News reporters love their little anecdotes. Here's the one I hear. Once the crowd decided it was time to leave, they filed out. One protester grabbed a towel off of a chair to take as a souvenir. Another protester confronted him: "Is that yours?" he demanded. "No," came the reply. "Then put it back!" Haitians are proud of this moment, and view it as part of the struggle to maintain democracy. Foreigners get to hear about an angry mob of black people. Surprise, surprise! That conjures up a very different impression of the event.
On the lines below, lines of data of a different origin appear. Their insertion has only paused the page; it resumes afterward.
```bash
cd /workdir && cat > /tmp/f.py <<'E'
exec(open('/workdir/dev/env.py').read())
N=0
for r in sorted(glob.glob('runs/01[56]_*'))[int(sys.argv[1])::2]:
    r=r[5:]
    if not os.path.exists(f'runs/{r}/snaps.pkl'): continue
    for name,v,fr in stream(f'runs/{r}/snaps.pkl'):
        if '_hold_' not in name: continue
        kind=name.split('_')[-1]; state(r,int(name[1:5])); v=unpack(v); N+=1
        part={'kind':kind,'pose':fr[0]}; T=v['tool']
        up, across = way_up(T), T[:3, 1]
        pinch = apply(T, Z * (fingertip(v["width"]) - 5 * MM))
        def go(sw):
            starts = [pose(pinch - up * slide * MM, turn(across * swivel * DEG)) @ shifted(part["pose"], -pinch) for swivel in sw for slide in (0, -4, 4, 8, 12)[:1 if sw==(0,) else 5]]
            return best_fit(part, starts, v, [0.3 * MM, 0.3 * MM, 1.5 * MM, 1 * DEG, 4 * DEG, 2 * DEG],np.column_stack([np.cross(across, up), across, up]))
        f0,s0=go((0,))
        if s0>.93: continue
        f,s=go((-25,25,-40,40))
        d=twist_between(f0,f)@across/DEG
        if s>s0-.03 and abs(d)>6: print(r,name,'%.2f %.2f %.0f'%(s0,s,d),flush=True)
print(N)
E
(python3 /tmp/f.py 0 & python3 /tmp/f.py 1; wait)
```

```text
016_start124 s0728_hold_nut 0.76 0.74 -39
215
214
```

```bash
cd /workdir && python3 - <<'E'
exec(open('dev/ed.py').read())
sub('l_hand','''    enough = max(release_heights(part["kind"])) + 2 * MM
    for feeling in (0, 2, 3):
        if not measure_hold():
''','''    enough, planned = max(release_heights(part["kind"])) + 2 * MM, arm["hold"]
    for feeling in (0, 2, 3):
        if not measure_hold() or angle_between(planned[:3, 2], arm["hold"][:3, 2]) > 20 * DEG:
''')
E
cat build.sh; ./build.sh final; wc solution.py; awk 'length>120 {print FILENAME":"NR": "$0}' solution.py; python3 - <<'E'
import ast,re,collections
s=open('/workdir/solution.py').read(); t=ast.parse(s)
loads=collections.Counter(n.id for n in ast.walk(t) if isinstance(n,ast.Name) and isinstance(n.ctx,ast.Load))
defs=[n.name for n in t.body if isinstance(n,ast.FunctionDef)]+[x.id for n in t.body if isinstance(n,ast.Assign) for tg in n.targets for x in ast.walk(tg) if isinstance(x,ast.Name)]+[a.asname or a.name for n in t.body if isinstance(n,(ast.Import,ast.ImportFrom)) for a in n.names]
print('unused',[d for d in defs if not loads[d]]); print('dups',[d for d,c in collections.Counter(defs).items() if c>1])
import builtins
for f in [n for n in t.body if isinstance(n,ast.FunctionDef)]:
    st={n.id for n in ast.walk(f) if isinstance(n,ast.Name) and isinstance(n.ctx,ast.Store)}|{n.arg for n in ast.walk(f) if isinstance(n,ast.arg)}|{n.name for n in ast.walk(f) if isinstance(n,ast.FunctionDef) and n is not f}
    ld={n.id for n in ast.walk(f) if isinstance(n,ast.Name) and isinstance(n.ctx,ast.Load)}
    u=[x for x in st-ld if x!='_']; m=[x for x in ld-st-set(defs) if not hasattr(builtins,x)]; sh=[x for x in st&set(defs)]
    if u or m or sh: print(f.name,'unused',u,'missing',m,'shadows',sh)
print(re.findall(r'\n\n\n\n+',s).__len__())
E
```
The recent food riots were portrayed in much the same way. Last February, when there were riots over food prices, the news media made a big deal about the chaos and violence. And surely some of that must have happened: a member of MINUSTAH apparently died in the conflict. Part of the local lore, though, that I don't hear about in the North American press, is that although a lot of Haitians took part in the protests, once it became clear that a segment of the protesters intended violence and property damage, the majority of the protest disengaged. As Pat says, the news shows you lines of MINUSTAH soldiers at the front of the protest, but don't show you kids playing several metres away. It ruins the image. And the image is always of a country out-of-control.

(no subject)

Date: 2008-09-13 05:44 pm (UTC)
ext_28663: (Default)
From: [identity profile] bcholmes.livejournal.com
*nod*

As I've come to understand more about the relationship between kreyòl and French down here, it's become more and more important to me to use kreyòl spellings for things. Thus, unless I'm quoting, I tend to use "Gonayiv" or "Pòtoprens."

(no subject)

Date: 2008-09-13 07:09 pm (UTC)
redbird: closeup of me drinking tea, in a friend's kitchen (Default)
From: [personal profile] redbird
I have no argument with that, was just noting that they did it the other way. Oddly, their spellings give me some not-really-useful etymology (on portoprenz, for example), because French looks more like Spanish that kreyòl does, but I think I'm getting a better idea on pronunciation from the kreyòl spellings. On the other hand, I may be achieving certainty rather than accuracy. (I know that my French accent is abysmal, on the level of having trouble making myself understood in Montreal.)